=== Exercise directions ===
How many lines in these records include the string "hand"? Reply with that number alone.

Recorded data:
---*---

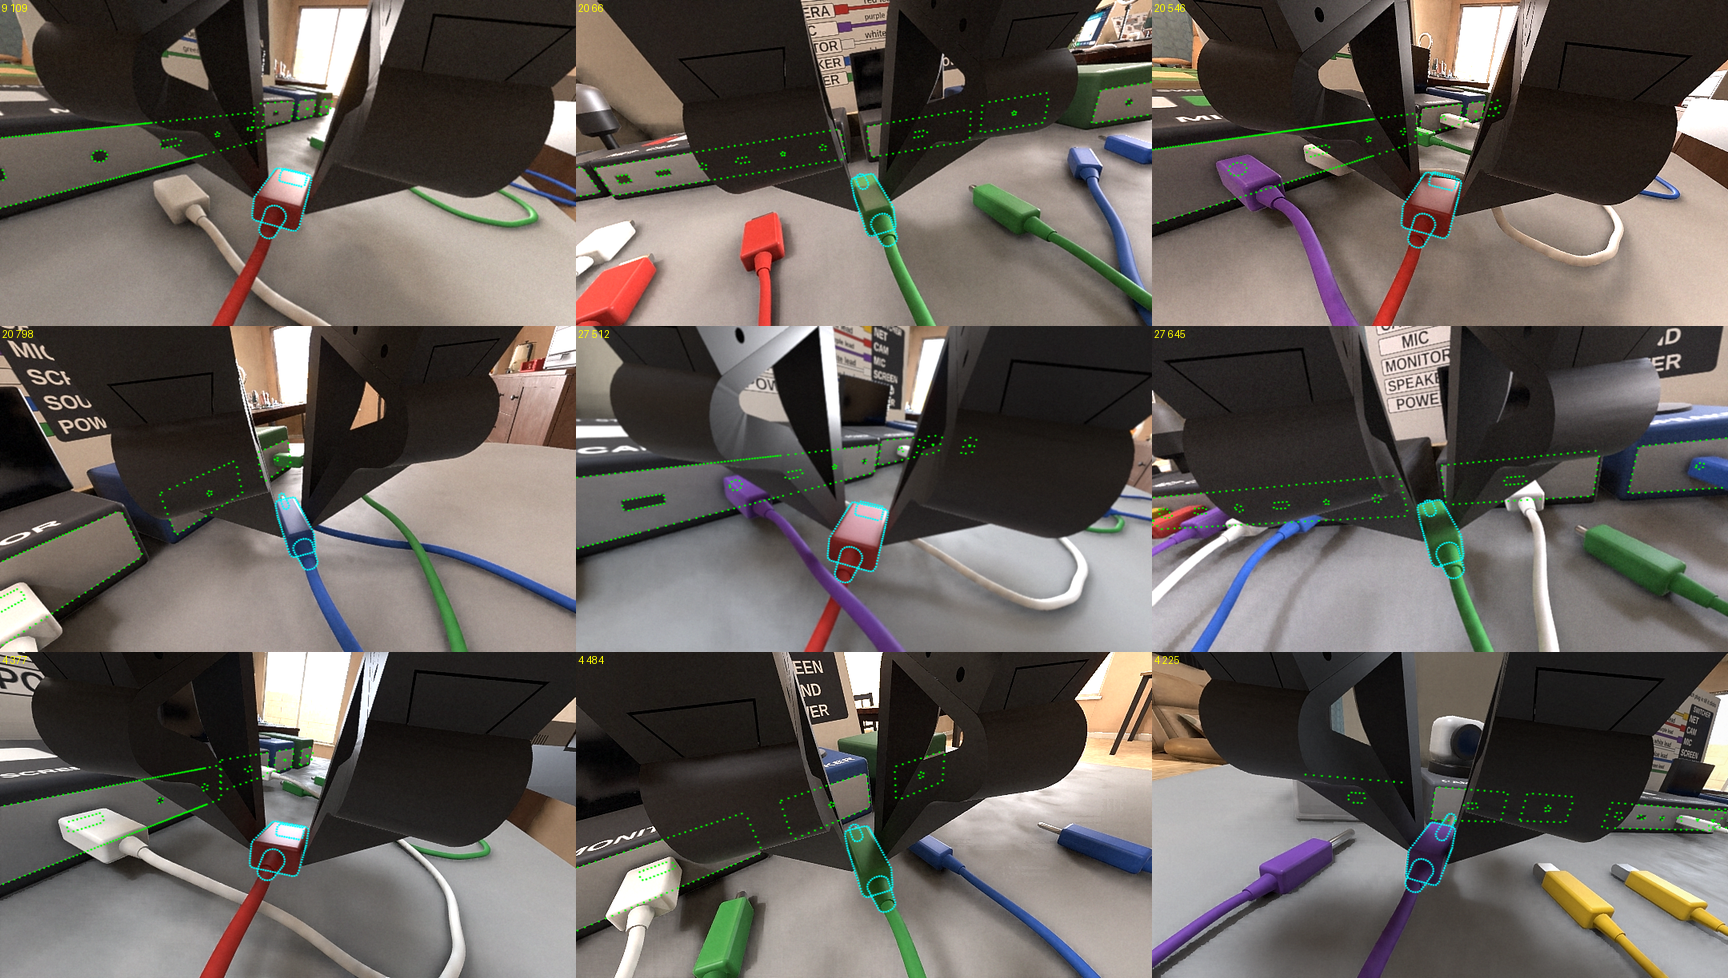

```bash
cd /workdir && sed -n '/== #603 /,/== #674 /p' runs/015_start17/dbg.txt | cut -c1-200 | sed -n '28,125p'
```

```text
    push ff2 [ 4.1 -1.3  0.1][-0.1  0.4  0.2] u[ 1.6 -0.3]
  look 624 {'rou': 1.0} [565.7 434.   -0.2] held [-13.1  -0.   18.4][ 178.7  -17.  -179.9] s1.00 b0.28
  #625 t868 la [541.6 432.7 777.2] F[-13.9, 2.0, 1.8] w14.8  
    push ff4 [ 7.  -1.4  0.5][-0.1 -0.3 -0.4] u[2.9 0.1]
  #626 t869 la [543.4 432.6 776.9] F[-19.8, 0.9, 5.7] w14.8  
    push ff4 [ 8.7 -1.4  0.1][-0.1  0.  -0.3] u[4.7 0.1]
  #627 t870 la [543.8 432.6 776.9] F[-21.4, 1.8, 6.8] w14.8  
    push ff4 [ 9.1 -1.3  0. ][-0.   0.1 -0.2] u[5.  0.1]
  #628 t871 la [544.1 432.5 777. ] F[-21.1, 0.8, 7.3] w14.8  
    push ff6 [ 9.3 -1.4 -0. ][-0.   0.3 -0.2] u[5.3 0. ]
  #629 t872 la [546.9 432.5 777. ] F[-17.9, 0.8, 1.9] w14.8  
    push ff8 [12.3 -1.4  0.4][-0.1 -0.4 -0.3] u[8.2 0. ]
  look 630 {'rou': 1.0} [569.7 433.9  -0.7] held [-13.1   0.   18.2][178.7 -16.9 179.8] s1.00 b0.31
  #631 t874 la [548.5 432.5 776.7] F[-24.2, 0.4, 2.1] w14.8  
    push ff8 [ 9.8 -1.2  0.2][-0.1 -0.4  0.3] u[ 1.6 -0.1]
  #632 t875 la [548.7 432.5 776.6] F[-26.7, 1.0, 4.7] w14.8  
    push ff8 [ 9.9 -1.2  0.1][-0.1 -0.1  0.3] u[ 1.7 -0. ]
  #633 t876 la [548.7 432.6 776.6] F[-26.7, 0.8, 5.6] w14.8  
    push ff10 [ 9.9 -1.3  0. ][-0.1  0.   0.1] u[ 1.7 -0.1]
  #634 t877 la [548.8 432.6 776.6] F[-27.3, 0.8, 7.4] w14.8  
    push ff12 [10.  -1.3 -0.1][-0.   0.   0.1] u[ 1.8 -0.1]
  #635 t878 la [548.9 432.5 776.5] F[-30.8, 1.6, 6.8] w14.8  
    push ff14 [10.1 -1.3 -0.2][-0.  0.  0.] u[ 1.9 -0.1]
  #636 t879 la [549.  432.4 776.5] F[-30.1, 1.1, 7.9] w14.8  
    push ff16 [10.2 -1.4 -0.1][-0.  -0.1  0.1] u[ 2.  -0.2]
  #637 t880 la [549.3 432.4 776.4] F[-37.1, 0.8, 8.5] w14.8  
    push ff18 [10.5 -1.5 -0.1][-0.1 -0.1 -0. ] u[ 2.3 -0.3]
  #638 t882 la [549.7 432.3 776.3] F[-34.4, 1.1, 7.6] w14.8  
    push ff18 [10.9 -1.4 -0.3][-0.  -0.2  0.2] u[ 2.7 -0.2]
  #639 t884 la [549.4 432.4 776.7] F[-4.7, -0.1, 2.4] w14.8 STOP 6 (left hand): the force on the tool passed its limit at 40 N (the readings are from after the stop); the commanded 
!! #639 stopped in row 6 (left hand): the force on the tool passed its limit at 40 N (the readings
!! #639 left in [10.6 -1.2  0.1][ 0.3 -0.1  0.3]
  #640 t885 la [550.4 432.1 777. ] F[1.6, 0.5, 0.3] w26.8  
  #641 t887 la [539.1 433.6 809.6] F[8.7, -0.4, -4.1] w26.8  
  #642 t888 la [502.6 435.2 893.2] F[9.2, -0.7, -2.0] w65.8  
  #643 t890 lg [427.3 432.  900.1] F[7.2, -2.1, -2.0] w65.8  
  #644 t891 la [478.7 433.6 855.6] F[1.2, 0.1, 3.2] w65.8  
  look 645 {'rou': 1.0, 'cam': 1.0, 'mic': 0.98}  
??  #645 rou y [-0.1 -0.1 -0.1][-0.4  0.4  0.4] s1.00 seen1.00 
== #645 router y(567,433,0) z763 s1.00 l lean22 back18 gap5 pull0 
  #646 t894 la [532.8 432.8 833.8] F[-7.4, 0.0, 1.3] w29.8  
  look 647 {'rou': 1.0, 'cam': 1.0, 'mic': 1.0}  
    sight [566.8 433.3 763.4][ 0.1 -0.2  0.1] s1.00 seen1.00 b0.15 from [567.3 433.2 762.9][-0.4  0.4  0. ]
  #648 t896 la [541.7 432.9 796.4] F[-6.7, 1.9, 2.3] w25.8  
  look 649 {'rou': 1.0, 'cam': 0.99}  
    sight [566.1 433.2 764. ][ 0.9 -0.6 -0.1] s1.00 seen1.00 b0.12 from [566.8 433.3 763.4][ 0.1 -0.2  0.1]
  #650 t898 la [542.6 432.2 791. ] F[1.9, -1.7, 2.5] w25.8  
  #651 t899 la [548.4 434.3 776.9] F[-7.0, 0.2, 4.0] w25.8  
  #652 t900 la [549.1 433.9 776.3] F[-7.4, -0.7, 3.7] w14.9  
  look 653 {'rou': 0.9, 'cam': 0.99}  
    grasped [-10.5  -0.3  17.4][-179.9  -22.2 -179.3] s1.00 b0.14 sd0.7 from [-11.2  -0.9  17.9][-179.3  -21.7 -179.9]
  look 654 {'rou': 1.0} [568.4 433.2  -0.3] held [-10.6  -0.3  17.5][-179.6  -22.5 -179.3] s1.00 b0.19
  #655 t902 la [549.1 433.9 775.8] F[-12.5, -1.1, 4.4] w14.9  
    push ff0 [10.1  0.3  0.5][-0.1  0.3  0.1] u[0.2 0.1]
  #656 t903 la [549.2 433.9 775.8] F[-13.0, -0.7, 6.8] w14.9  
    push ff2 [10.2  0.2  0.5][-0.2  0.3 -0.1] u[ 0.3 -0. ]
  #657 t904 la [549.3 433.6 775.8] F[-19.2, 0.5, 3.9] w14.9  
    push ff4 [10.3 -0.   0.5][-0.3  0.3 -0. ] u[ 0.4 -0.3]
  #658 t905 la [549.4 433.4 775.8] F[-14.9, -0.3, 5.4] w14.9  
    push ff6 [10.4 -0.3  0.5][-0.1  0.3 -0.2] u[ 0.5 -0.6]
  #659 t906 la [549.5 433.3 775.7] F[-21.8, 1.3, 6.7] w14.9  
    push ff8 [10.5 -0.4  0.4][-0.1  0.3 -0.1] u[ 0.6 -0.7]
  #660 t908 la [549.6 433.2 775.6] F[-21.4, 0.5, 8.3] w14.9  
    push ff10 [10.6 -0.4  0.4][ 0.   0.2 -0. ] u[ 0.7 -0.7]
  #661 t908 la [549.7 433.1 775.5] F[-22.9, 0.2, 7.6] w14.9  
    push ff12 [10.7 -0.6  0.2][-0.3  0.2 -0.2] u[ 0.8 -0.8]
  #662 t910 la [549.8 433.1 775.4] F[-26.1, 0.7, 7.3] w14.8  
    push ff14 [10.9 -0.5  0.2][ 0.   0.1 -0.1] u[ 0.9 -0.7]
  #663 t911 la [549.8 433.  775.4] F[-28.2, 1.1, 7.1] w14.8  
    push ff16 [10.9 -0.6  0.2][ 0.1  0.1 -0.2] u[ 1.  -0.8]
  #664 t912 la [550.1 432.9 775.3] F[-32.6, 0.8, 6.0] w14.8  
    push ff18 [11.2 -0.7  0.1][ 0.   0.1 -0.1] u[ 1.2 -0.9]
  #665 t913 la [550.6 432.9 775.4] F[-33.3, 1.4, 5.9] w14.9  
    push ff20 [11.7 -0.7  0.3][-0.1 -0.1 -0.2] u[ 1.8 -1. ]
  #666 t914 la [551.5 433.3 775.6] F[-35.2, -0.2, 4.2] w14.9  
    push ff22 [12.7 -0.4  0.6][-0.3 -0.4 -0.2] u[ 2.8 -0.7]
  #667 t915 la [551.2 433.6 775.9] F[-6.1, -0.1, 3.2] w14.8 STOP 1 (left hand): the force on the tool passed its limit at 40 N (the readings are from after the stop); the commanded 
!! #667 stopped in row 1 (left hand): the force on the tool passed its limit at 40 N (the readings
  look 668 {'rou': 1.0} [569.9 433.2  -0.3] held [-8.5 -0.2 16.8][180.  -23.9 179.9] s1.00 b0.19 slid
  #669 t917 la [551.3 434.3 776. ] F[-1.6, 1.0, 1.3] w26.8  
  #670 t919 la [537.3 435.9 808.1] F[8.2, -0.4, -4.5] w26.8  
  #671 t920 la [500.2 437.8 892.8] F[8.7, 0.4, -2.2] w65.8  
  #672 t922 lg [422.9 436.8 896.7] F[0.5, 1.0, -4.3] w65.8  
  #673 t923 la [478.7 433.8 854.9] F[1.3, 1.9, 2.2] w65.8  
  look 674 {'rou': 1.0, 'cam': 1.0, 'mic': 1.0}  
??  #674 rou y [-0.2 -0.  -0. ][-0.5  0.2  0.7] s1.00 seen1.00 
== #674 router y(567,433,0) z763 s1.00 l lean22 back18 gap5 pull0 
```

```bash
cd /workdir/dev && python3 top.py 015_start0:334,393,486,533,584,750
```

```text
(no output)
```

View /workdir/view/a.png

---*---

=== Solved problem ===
4